We demonstrate in vitro the occurrence of a specific but low-affinity interaction between soluble tetrameric rgp160 or soluble monomeric or tetrameric rgp120 and heparin-agarose (HA). This interaction is saturable, pH and temperature-dependent, and can be inhibited by soluble heparin, but not by soluble dextran. In buffer supplemented with 10 mM CaCl2, the C50 of soluble heparin, i.e., the concentration of soluble heparin which leads to 50% inhibition of the binding of [125I]rgp160 or of [125I]rgp120 to HA, is 1.1 x 10(-4) disaccharidic molar concentration for rgp160 and 3.2 x 10(-4) dissacharidic molar concentration for rgp120, which indicates low-affinity interactions. Upon chromatography on HA, [125I]rgp160 is repeatedly eluted as a retarded fraction when compared to the elution volume of [125I]rgp160-soluble heparin complex.

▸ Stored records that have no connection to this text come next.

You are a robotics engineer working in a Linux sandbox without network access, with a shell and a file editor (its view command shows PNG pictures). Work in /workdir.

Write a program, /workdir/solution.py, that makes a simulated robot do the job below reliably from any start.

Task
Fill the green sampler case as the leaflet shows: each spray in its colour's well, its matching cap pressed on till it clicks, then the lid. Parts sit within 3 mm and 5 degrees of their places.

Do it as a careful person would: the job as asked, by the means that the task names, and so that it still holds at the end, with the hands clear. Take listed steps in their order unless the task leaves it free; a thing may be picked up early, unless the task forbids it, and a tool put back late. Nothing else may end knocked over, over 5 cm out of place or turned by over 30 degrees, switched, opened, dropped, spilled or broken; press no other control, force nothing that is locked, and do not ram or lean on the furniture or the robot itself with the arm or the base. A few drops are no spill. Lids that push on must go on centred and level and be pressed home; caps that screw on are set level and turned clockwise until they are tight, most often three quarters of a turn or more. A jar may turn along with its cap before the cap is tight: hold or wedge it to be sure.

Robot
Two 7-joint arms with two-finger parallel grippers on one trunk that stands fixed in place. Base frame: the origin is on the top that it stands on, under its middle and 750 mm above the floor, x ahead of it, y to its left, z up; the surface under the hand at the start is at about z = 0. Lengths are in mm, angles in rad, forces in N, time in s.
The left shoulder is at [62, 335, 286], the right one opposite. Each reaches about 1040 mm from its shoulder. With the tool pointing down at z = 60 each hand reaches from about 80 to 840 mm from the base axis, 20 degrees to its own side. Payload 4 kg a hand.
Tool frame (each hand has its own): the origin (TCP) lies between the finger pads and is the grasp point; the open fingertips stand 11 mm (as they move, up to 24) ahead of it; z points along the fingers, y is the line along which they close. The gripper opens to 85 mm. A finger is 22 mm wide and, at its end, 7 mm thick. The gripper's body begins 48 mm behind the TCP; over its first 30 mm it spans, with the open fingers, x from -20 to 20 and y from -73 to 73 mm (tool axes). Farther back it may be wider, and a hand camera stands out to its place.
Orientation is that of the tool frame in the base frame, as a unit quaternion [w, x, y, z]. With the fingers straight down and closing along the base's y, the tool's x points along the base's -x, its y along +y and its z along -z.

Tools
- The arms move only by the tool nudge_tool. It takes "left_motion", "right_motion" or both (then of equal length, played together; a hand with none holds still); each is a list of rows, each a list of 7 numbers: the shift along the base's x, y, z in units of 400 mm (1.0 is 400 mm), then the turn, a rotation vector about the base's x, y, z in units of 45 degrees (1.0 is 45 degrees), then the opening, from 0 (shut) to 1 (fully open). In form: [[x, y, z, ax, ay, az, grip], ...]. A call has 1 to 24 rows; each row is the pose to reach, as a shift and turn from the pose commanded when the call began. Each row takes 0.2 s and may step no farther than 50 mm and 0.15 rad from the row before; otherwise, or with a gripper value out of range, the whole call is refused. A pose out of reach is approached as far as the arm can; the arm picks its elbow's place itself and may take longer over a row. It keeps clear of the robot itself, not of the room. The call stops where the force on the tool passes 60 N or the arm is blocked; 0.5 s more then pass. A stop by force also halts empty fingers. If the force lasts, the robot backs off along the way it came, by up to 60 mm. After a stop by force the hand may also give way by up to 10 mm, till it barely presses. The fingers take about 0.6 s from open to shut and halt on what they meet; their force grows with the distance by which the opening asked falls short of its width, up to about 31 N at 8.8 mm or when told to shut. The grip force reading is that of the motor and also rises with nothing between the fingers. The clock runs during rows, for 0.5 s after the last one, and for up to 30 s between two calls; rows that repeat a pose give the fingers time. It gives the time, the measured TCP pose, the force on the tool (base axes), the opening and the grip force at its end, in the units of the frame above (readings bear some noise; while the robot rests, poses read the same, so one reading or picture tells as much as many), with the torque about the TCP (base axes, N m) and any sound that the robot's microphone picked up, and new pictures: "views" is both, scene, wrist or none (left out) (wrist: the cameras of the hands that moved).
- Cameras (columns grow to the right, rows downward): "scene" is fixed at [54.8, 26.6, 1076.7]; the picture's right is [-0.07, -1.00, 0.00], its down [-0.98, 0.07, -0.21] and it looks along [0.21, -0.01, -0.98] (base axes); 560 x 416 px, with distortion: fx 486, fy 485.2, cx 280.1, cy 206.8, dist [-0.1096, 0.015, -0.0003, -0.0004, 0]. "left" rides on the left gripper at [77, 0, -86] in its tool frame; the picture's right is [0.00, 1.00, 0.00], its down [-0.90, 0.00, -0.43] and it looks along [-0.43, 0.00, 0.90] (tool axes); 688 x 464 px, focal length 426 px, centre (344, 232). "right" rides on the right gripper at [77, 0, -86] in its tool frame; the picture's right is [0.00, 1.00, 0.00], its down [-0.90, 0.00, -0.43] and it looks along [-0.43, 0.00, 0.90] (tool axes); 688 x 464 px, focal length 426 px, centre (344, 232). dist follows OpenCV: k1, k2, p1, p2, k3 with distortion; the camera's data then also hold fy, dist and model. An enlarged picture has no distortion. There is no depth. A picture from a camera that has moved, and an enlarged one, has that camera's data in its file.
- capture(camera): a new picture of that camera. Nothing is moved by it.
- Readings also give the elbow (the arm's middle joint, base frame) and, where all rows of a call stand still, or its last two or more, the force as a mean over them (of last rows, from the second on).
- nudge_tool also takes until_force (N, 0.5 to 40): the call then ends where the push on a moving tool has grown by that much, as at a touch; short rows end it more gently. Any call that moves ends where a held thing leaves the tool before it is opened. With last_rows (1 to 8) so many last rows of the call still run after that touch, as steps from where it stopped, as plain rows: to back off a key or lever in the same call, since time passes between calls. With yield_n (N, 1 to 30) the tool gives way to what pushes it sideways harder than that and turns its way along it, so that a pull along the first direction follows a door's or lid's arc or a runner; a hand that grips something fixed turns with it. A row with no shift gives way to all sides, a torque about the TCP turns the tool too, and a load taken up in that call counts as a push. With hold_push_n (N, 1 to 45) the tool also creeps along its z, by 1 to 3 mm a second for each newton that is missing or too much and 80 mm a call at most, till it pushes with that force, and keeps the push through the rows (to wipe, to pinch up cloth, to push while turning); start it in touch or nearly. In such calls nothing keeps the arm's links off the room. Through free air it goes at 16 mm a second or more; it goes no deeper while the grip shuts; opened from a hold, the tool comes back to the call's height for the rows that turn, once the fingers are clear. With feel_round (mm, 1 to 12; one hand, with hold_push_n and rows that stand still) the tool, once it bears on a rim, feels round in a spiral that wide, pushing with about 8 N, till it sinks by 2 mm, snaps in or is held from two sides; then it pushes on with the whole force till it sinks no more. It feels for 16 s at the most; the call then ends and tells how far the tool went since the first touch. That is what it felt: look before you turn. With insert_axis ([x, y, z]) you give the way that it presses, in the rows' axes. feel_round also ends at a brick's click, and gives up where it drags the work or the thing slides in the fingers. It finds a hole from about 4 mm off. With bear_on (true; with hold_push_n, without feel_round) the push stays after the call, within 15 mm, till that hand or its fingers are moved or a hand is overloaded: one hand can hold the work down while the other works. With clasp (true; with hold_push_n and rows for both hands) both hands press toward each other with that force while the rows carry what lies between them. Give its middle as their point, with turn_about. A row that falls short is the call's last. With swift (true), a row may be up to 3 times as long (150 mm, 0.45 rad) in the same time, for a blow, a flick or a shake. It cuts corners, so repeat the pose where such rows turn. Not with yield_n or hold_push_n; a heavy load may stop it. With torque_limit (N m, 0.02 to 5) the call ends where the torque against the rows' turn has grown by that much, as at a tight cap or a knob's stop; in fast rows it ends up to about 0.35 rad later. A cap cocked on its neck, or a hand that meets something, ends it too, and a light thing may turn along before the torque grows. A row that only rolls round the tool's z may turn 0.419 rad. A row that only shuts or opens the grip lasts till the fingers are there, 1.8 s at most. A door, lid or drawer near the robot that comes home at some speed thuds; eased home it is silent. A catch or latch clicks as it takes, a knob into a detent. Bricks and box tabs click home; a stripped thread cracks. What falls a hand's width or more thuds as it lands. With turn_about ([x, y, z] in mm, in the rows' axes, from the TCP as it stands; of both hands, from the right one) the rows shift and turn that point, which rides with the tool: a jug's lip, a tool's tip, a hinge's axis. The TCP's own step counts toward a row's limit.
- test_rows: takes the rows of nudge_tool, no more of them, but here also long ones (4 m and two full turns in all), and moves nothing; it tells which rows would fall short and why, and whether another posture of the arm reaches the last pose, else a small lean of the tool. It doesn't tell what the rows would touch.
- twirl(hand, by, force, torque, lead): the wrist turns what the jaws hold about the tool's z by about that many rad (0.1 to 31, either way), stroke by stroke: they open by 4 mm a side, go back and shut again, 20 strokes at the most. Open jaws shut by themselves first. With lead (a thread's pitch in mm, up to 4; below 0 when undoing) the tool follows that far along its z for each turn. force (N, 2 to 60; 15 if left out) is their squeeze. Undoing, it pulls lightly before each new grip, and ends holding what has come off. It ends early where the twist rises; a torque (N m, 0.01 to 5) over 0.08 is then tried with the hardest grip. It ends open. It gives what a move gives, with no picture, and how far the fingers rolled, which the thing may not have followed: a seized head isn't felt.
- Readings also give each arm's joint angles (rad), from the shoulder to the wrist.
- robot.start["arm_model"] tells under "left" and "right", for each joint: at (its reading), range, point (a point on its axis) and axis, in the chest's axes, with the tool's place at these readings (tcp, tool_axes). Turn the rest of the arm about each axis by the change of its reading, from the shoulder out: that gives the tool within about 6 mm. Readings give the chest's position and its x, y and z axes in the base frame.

Under the same experimental conditions, [125I]rgp120 is also eluted, but as a less retarded fraction than [125I]rgp160. Taken together, these results suggest that, at least part of the described anti HIV-1 activity of heparin might be mediated by interaction with HIV-1 major envelope glycoprotein.

Molecular interaction between HIV-1 major envelope glycoprotein and dextran sulfate.

We investigated at the molecular level the interaction between, HIV-1 recombinant gp160 (rgp160) and low-molecular-weight dextran sulfate. We demonstrate the occurrence of a specific interaction between rgp160 and sulfated dextran beads, which is saturable, pH-dependent and inhibitable by soluble dextran sulfate but not by soluble dextran. This specific interaction has a low affinity, with an estimated Kd in the 10(-4) M range. In addition, the binding of rgp160 to soluble recombinant CD4 (sT4) can only be inhibited by the preincubation of rgp160, but not of sT4, with dextran sulfate. Taken together, these results demonstrate the occurrence of a low affinity, but specific interaction between dextran sulfate and rgp160. This may account, at least in part, for the anti-HIV-1 activity of dextran sulfate.